Ildar Alekperov

Personal information
- Full name: Ildar Ruslan ogly Alekperov
- Date of birth: 27 April 2001 (age 24)
- Place of birth: Saint Petersburg, Russia
- Height: 1.74 m (5 ft 9 in)
- Position(s): Midfielder

Team information
- Current team: Alay
- Number: 18

Youth career
- Zenit St.

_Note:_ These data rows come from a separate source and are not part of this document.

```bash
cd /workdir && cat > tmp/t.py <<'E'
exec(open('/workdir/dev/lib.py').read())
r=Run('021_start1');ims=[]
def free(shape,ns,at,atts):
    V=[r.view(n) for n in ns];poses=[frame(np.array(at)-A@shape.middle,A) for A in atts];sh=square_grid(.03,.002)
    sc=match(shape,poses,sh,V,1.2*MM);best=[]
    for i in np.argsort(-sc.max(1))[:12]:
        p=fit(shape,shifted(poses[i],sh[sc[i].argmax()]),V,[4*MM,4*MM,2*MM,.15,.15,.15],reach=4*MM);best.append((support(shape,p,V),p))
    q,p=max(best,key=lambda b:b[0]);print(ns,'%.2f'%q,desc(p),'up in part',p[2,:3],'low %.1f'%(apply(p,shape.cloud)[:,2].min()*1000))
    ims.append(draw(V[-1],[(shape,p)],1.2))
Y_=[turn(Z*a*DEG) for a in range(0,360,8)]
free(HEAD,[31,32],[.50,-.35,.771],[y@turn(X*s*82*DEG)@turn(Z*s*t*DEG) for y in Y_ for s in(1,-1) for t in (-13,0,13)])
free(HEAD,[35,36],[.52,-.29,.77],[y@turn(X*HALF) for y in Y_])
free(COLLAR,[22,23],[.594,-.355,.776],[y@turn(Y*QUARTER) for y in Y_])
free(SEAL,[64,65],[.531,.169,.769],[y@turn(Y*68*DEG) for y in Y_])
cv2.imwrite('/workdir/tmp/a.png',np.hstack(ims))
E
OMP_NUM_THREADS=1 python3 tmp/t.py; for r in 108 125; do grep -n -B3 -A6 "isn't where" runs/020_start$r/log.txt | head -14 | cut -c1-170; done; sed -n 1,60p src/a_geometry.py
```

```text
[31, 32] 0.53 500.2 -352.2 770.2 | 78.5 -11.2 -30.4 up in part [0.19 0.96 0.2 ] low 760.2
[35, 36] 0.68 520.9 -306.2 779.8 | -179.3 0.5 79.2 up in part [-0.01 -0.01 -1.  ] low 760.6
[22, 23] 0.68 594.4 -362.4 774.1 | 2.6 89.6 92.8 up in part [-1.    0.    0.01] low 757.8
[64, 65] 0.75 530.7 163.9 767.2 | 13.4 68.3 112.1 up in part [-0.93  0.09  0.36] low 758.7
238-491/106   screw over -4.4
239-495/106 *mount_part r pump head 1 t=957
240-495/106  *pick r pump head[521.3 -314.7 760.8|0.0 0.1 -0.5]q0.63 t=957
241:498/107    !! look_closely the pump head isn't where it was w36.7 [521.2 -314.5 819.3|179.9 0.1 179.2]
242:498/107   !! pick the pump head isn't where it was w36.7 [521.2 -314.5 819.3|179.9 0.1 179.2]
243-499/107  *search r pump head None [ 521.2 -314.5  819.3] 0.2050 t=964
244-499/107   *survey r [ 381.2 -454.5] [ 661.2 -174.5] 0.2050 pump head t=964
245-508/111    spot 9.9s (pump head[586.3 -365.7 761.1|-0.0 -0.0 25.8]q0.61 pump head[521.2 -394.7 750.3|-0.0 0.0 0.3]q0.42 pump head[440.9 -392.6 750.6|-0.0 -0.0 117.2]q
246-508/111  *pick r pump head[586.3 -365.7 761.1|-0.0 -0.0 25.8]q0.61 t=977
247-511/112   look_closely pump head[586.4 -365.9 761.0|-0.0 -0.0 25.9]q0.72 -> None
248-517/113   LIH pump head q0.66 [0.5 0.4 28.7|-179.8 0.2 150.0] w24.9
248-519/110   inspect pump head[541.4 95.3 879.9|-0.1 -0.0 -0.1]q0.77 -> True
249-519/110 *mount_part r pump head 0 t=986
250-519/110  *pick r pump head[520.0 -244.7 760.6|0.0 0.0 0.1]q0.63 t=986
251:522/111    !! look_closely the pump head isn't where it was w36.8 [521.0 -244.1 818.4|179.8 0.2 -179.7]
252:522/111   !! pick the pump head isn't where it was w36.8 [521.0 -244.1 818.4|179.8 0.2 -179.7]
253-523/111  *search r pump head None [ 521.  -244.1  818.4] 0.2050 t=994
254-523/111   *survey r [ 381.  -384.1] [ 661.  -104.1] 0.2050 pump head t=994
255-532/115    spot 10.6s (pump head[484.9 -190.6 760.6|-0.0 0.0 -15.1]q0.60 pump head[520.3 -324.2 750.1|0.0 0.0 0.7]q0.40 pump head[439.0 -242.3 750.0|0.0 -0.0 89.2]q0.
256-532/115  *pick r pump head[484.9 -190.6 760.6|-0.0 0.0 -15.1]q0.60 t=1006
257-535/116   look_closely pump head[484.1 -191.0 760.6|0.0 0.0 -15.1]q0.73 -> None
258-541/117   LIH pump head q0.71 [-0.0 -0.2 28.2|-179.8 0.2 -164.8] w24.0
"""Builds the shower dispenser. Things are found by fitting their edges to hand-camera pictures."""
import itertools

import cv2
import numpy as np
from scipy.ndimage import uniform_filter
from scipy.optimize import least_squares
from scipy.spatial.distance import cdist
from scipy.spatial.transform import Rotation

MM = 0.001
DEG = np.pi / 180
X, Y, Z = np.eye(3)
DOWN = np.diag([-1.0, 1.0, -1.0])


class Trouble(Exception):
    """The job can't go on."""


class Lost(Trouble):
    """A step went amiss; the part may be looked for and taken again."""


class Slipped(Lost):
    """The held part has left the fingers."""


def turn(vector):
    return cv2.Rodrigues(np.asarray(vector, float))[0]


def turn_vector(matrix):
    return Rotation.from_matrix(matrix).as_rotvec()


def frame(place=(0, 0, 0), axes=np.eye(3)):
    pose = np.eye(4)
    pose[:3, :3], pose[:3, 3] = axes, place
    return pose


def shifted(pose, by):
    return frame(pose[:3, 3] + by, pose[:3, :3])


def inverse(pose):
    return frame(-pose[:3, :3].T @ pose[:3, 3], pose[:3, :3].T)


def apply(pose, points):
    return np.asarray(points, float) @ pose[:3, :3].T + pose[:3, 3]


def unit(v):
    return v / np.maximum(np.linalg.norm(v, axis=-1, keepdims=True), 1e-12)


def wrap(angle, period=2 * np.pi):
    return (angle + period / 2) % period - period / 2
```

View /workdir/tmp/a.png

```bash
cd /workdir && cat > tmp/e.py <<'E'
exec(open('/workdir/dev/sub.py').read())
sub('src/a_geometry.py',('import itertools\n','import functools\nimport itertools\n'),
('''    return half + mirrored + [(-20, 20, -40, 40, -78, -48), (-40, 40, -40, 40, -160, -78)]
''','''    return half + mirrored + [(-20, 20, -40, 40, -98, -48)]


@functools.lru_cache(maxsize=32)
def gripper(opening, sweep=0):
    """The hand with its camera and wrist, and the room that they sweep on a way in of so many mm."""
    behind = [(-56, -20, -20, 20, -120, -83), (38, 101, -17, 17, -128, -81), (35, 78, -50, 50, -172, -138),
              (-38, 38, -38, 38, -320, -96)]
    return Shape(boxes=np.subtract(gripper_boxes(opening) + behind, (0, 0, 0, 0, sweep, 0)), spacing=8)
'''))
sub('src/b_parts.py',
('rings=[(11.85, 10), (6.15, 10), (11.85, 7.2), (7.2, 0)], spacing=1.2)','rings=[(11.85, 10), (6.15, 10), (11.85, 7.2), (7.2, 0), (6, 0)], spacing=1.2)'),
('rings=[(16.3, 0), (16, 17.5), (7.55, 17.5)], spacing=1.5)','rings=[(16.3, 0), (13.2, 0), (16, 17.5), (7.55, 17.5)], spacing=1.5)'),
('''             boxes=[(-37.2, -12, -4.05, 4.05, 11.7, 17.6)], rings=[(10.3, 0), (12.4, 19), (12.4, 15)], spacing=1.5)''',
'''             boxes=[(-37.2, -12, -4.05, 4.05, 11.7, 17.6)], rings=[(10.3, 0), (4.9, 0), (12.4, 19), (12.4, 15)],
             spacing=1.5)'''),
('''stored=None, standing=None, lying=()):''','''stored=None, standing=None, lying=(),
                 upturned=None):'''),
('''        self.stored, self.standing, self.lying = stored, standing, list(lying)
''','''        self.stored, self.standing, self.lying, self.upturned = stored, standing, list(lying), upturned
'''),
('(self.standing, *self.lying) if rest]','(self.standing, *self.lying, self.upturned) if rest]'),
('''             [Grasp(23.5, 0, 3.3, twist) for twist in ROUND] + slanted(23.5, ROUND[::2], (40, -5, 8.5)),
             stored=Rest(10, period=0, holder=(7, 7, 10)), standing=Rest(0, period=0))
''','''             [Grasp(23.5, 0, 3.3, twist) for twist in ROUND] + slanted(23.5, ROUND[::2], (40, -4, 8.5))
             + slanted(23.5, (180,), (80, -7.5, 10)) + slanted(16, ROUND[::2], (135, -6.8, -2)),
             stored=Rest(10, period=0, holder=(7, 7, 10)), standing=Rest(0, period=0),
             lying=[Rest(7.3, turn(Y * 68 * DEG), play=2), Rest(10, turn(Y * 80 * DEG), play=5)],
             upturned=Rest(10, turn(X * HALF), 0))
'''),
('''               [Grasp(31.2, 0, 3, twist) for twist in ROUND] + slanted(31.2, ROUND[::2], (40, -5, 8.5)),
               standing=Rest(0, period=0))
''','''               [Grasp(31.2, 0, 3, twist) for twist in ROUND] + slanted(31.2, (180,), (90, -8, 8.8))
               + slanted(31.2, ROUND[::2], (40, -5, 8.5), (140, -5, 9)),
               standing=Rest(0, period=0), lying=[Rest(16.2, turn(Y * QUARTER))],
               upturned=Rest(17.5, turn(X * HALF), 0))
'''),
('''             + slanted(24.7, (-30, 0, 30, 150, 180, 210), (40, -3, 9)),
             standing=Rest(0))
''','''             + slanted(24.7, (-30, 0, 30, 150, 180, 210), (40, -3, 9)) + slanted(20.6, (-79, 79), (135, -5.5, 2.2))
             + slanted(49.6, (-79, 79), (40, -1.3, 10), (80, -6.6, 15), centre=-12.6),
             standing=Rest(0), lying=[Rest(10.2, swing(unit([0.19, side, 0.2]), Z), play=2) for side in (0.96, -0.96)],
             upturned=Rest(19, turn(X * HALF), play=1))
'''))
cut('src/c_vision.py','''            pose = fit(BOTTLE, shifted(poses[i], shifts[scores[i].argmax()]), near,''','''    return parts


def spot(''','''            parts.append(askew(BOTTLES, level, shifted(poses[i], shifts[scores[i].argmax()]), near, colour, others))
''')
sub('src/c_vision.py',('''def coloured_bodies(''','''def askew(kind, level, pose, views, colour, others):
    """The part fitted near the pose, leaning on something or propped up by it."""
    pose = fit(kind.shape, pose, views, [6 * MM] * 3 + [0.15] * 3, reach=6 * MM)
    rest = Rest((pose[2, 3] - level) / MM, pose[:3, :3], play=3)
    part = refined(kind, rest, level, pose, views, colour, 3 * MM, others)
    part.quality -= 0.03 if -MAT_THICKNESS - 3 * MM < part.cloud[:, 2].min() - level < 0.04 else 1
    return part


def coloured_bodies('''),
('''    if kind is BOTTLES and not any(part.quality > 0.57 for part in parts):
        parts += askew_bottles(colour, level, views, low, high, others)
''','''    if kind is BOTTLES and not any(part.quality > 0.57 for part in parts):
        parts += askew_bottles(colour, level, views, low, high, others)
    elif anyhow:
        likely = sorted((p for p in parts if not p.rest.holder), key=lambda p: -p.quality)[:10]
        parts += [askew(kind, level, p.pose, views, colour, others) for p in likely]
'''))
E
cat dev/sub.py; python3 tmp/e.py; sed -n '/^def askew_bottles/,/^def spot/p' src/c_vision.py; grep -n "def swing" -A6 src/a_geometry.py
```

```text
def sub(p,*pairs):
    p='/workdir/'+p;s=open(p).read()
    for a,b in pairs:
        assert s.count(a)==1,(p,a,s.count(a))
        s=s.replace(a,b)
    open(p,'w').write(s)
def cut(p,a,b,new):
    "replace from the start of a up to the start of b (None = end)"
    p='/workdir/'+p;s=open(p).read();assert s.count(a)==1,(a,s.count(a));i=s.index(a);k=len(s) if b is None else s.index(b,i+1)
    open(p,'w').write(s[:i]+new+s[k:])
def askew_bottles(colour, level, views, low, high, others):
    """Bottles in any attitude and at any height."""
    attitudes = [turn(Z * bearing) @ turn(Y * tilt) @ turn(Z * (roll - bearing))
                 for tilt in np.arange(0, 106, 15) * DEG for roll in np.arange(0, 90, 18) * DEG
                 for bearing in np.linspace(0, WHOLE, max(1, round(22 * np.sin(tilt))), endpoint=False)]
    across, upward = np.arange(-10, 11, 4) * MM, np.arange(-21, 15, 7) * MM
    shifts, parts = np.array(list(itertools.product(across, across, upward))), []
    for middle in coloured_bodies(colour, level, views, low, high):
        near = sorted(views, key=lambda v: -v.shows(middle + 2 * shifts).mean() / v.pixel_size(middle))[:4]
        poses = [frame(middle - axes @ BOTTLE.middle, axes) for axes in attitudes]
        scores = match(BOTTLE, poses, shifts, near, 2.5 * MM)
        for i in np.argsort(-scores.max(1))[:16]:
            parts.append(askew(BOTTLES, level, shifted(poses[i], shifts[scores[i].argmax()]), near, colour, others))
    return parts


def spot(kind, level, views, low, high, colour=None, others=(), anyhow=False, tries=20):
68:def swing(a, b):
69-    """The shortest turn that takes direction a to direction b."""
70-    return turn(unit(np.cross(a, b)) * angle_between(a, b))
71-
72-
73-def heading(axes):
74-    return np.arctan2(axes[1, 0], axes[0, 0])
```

Petersburg

Senior career*
- Years: Team / Apps / (Gls)
- 2019–2020: Strogino Moscow / 24 / (3)
- 2020–2021: Neftekhimik Nizhnekamsk / 6 / (0)
- 2021–2024: Sabah / 30 / (0)
- 2024: → Araz-Naxçıvan (loan) / 8 / (0)
- 2024–2025: Zira / 3 / (0)
- 2025–: Alay / 13 / (2)

International career^{‡}
- 2021–2022: Azerbaijan U21 / 9 / (1)

= Ildar Alekperov =

Russian footballer

Ildar Ruslan ogly Alekperov (İldar Ruslan oğlu Ələkbərov; Ильдар Руслан оглы Алекперов; born 27 April 2001) is a professional footballer for Alay.

==Club career==
He made his debut in the Russian Football National League for FC Neftekhimik Nizhnekamsk on 28 October 2020 in a game against FC Krasnodar-2. He substituted Ilya Petrov in the 64th minute.

===Sabah===
On 2 August 2021, Sabah announced the signing of Alekperov to a three-year contract.

On 10 January 2024, Alekperov joined Araz-Naxçıvan on loan for the remainder of the 2023–24 season.

===Zira===
On 10 September 2024, Zira announced the signing of Alekperov to a two-year contract, with the option of an additional year.